I've never really said this aloud, but I think I want love. Not the burning kind that devours cities. Not the tragic, fate-woven kind that poets bleed over.

Just....the type where someone sees you sweeping your floor at dawn, and instead of walking by, they say, "Let me help."

The kind where silence is not hollow. Where food are shared. Where pain is diminished, and laughter remains. I need someone who will remember the names I assigned to my plants.

Who cares when I'm too exhausted to smile? Who will stay? But even if nobody shows up —Even if I become old and lonely with my garden and my faulty kettle —I will still believe.

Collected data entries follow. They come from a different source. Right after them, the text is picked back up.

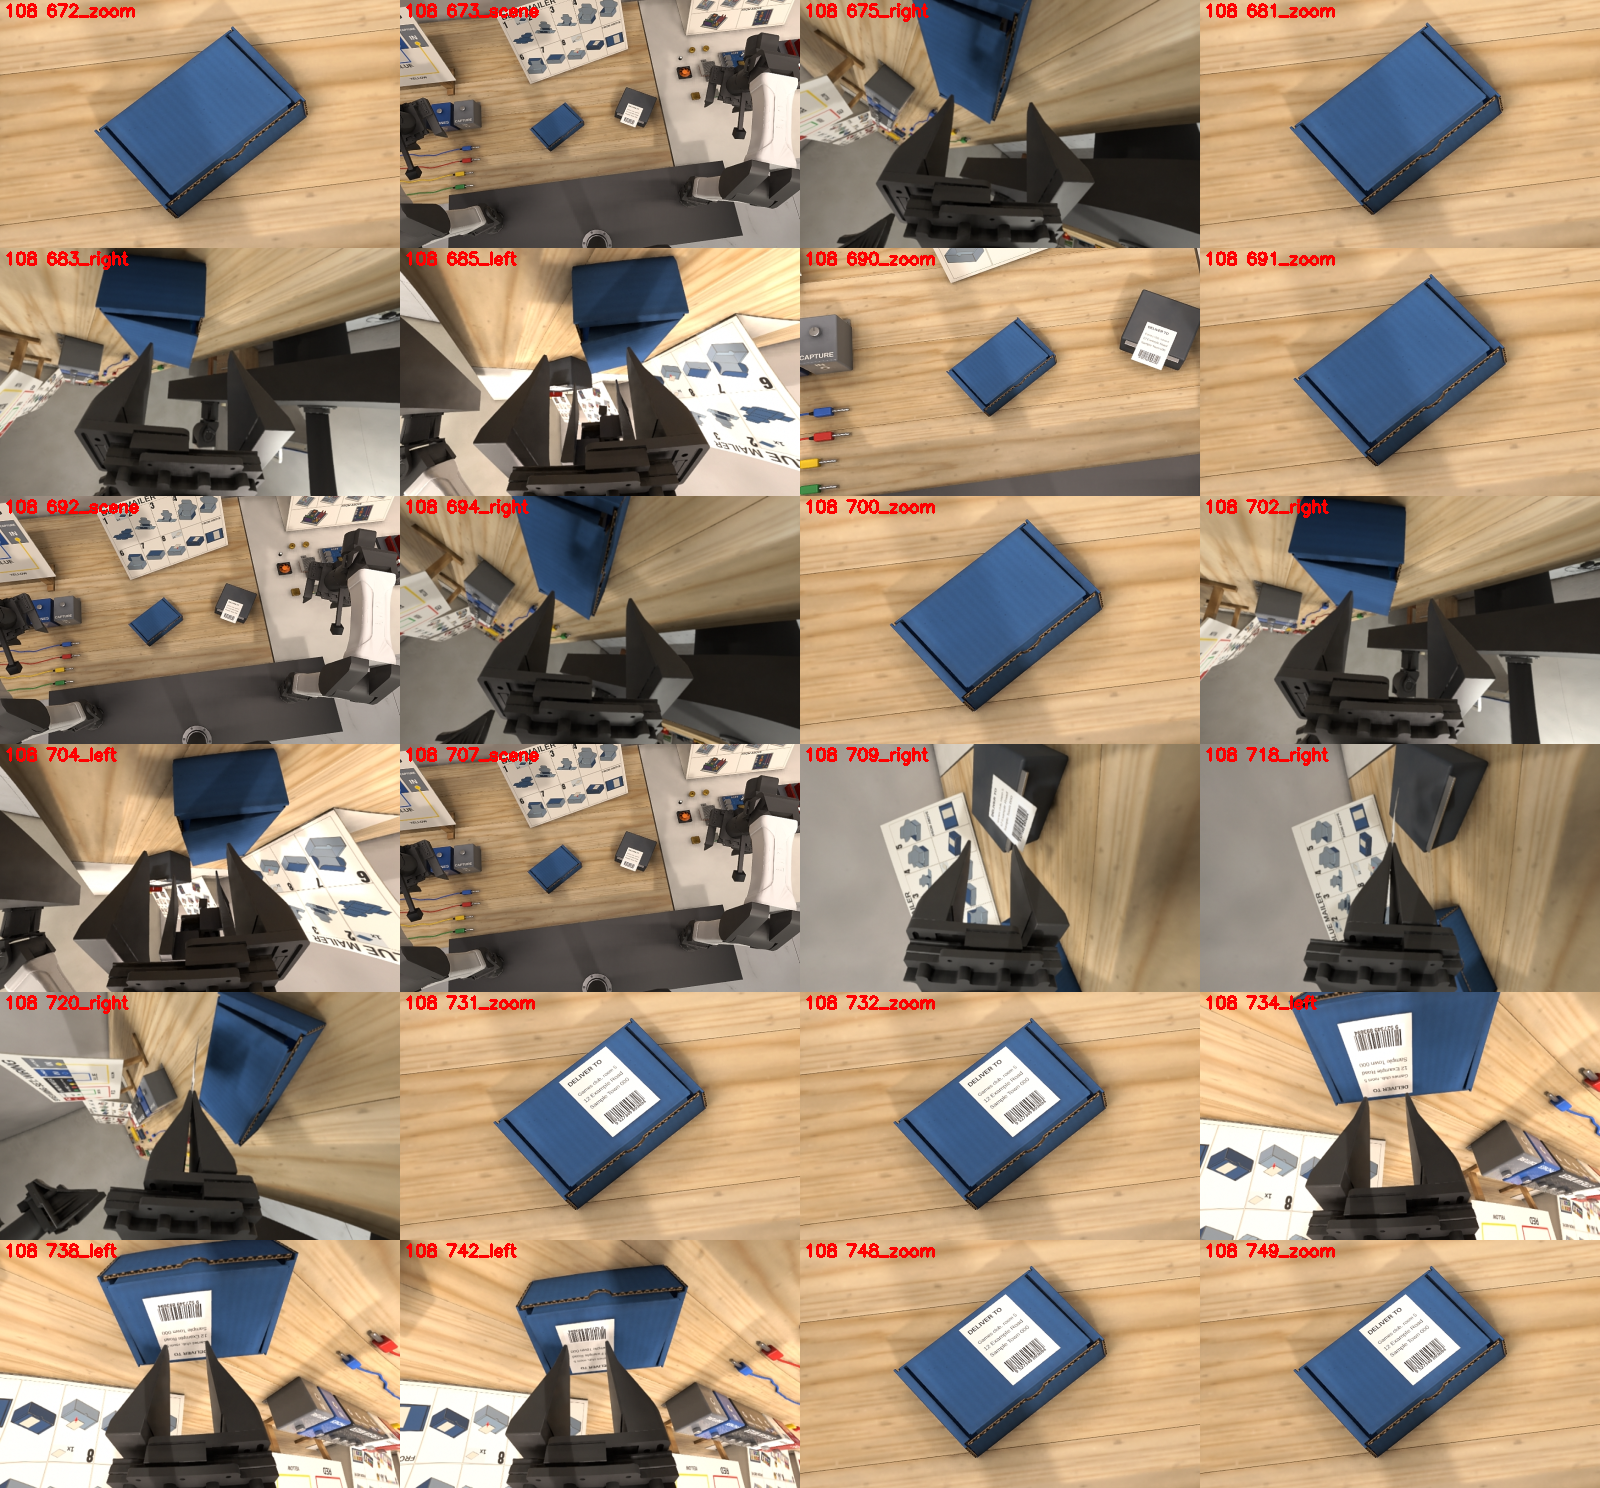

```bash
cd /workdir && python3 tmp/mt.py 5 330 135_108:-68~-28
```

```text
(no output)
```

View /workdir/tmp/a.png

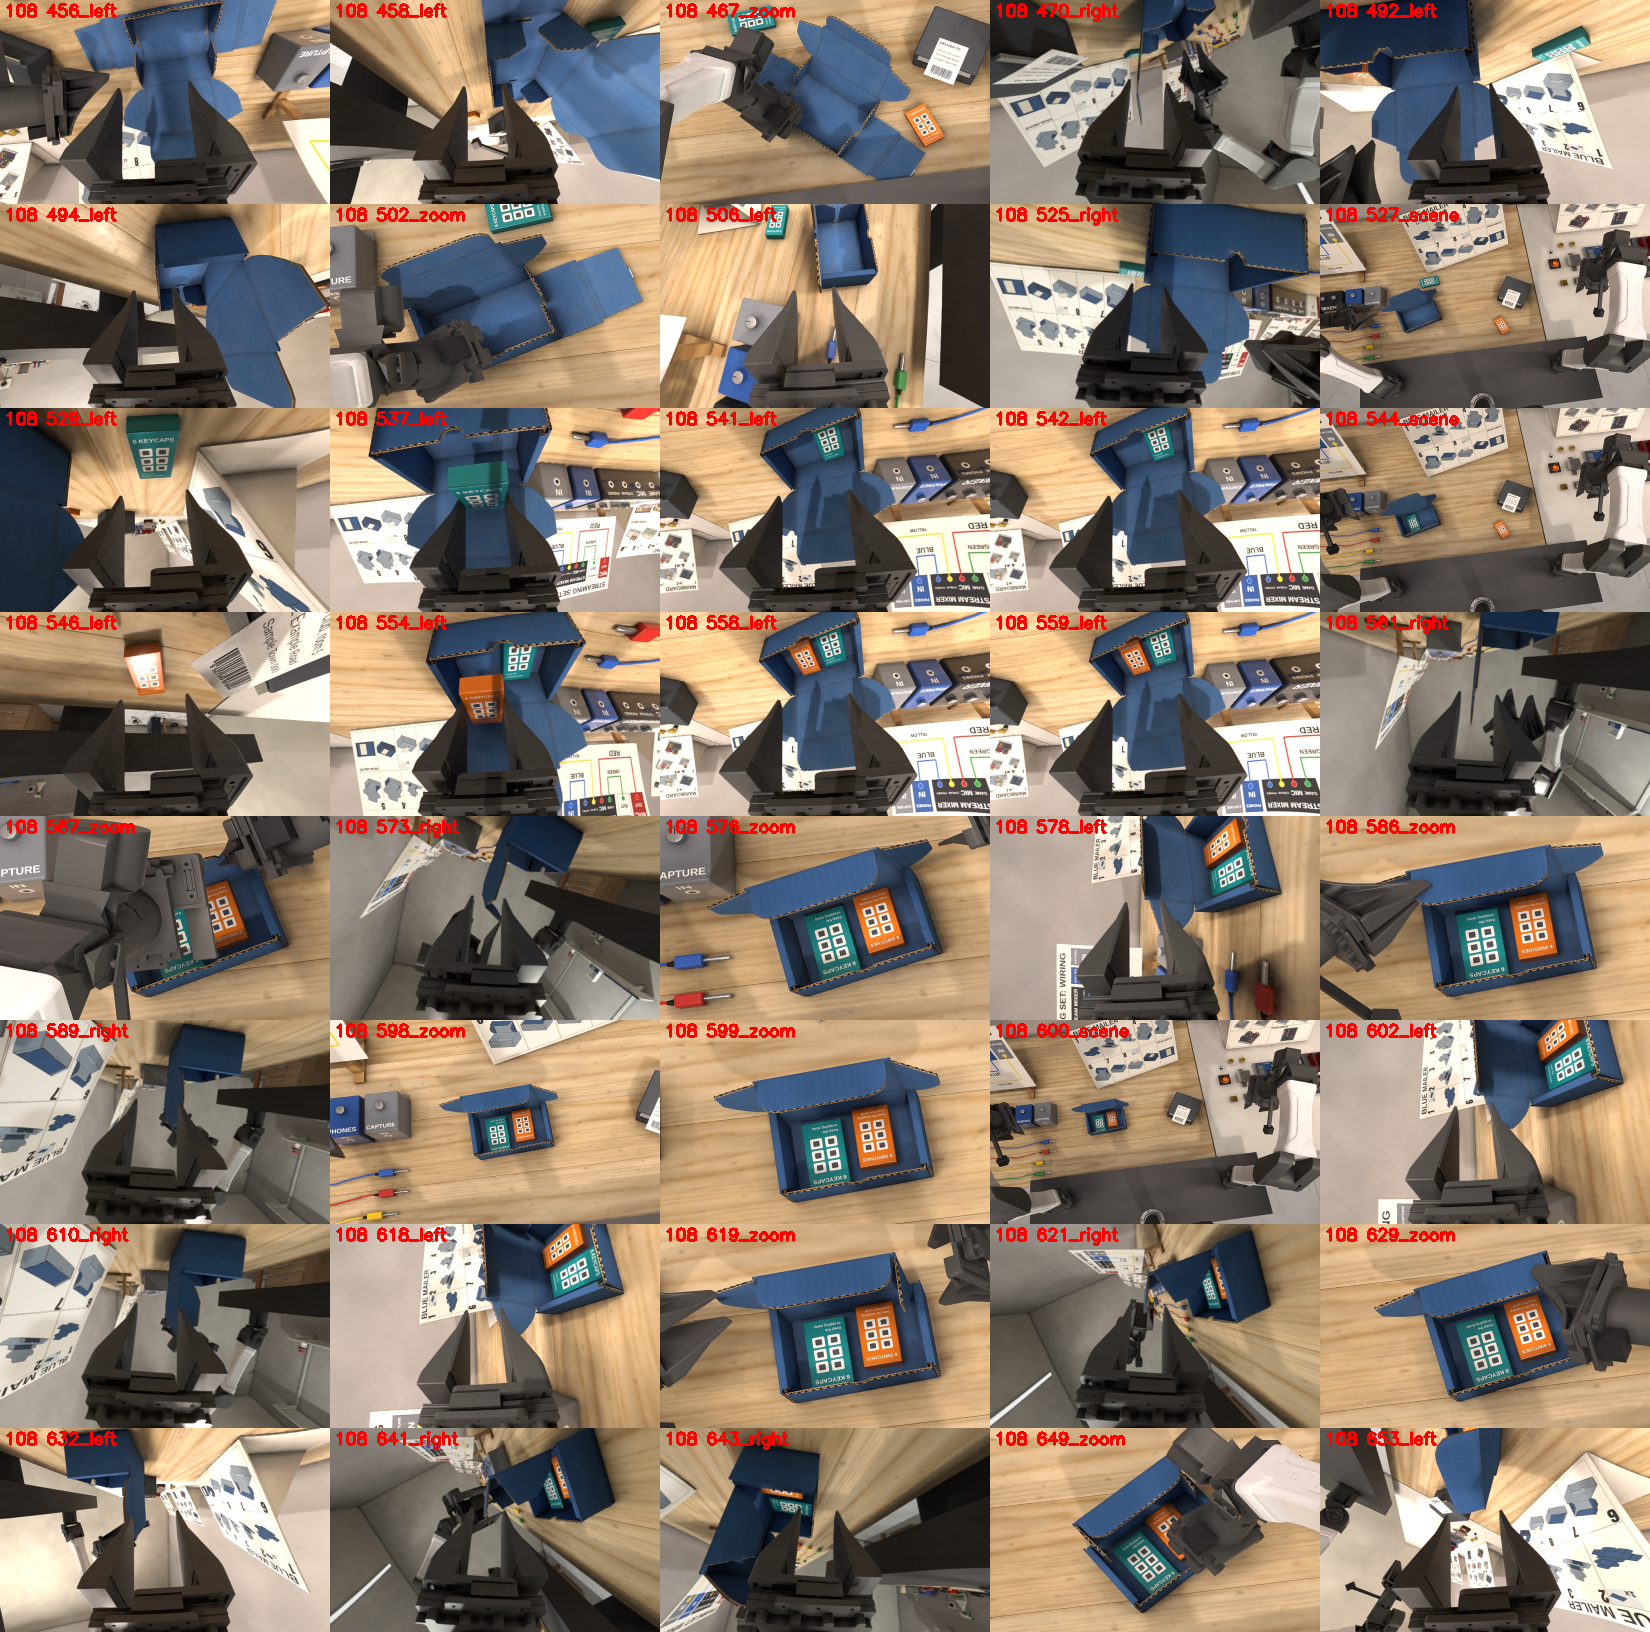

Because this world teaches you how to hurt.

But I refuse to forget how to hope.

Still. Even now. Even here. I think the world can be better than it is. That monsters are not born, but made. That cruelty is a wound, not the truth. That even a shattered heart can learn to beat anew if we hold it gently enough.

So I keep my hands open.

My fire warm.

My door unlocked.

I wait.

And on the day he arrived in —the kid with bloodstains on his shirt and desolation in his eyes. I did what I had always done. I opened my arms.

I whispered, "You're safe now."

And I believed it. Because if I didn't....If even I drove him out…Then who would be left to believe the world could be gentle?